JUDGMENT AND REASONS

[1]  Mr. Gill seeks to set aside the October 23, 2018 decision of an immigration officer [the Officer] denying his application to apply for permanent residence from within Canada on humanitarian and compassionate grounds.  For the reasons that follow, I can find no basis to set aside the Officer’s decision; based on the evidence, it is reasonable.

[2]  Mr. Gill is a 50-year old Indian citizen.  In 2006, his sister applied to sponsor him and his parents for permanent residence in Canada.  As part of this process, Mr. Gill underwent a medical examination, which revealed that he is HIV positive.  Because of his diagnosis, he did not meet the permanent residency requirements and was unable to come to Canada with his parents.  Both his sister and parents currently live in Canada.  Until 2016, Mr. Gill lived with another sister in India.  Since 2016, he has lived alone in India.

[3]  Mr. Gill owns a business in India that provides him with limited income.  He feels that he is unable to obtain other work because of the stigma associated with his HIV status.  He relies on his sister and his parents for financial support, which includes a trust account set up in his name.

[4]  In December 2016, Mr. Gill came to Canada on a visitor visa to visit his parents and sister.  During this visit, Mr. Gill began integrating himself into his sister’s family and he helped take care of her physically disabled husband and elderly father-in-law.  He also did many of the household chores and formed a bond with his niece.  During this visit, Mr. Gill also applied for an exemption from the in-Canada selection criteria based on humanitarian and compassionate grounds to facilitate his processing for permanent residence from within Canada.

[5]  Mr. Gill informed the Officer of his HIV positive status and his fears that he will be subjected to discrimination in India.  He also claimed that he will lack support in India because much of his family lives in Canada.  Lastly, he noted the close ties he has formed with his sister’s extended family and the need for him to remain in Canada.

[6]  The Officer found that while Mr. Gill was close to his family, he had not established that returning to India would sever those family bonds.  The Officer noted the availability of various means of communication and that Mr. Gill’s family in Canada could visit him in India.  The Officer also found if Mr. Gill returned to India, his sister could find alternate care for her husband and father-in-law.  It was noted that Mr. Gill could continue to receive financial support, and that his two sisters in India could provide him with emotional support if needed.  Based on his findings, the Officer concluded that Mr. Gill’s family ties should receive “some positive consideration” in the context of his application.
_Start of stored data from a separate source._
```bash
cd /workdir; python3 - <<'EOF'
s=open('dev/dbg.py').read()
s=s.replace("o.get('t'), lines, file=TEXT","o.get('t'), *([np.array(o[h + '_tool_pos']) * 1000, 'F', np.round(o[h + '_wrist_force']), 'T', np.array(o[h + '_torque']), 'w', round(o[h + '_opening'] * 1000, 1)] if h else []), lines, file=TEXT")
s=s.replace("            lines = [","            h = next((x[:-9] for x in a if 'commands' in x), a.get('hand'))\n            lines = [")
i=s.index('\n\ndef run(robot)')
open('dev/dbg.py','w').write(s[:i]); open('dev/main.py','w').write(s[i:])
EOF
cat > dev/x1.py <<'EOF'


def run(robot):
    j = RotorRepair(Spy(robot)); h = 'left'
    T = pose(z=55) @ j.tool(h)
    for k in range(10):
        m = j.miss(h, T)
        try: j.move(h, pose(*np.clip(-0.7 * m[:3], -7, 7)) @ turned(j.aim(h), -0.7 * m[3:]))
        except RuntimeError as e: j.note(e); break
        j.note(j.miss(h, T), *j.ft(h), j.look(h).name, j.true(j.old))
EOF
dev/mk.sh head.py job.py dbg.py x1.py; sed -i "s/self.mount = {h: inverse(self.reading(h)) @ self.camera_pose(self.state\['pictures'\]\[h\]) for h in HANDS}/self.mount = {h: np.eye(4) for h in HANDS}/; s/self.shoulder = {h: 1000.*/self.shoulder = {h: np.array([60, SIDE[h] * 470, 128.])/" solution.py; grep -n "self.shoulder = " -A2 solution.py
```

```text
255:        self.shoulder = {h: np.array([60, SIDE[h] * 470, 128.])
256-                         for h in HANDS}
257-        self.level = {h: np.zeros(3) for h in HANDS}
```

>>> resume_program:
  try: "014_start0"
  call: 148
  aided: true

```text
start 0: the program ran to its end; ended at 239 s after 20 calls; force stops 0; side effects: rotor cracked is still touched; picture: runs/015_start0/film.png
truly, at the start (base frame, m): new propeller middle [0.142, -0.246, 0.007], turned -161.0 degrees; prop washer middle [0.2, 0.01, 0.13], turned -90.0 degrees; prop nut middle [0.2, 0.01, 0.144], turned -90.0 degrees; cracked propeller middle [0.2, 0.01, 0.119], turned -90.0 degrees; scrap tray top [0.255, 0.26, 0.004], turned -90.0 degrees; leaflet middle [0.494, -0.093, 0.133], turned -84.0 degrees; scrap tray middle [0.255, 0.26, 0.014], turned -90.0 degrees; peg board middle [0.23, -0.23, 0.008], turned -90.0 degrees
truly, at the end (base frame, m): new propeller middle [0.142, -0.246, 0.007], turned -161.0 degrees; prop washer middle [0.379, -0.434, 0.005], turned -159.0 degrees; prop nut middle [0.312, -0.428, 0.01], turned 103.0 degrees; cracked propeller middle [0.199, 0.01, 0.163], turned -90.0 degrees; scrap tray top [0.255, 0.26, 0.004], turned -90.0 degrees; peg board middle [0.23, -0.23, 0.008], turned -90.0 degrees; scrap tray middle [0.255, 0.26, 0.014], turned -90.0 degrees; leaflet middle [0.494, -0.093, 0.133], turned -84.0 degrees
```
[7]  Concerning Mr. Gill’s establishment in Canada, the Officer afforded this factor “minimal weight.”  In the Officer’s view, Mr. Gill had not provided enough evidence to demonstrate integration in the community or efforts to develop skills that would aid his integration.  On the other hand, the Officer gave Mr. Gill’s establishment in India significant weight as he was born there, owns a business there, has family there, and has received care for his HIV there.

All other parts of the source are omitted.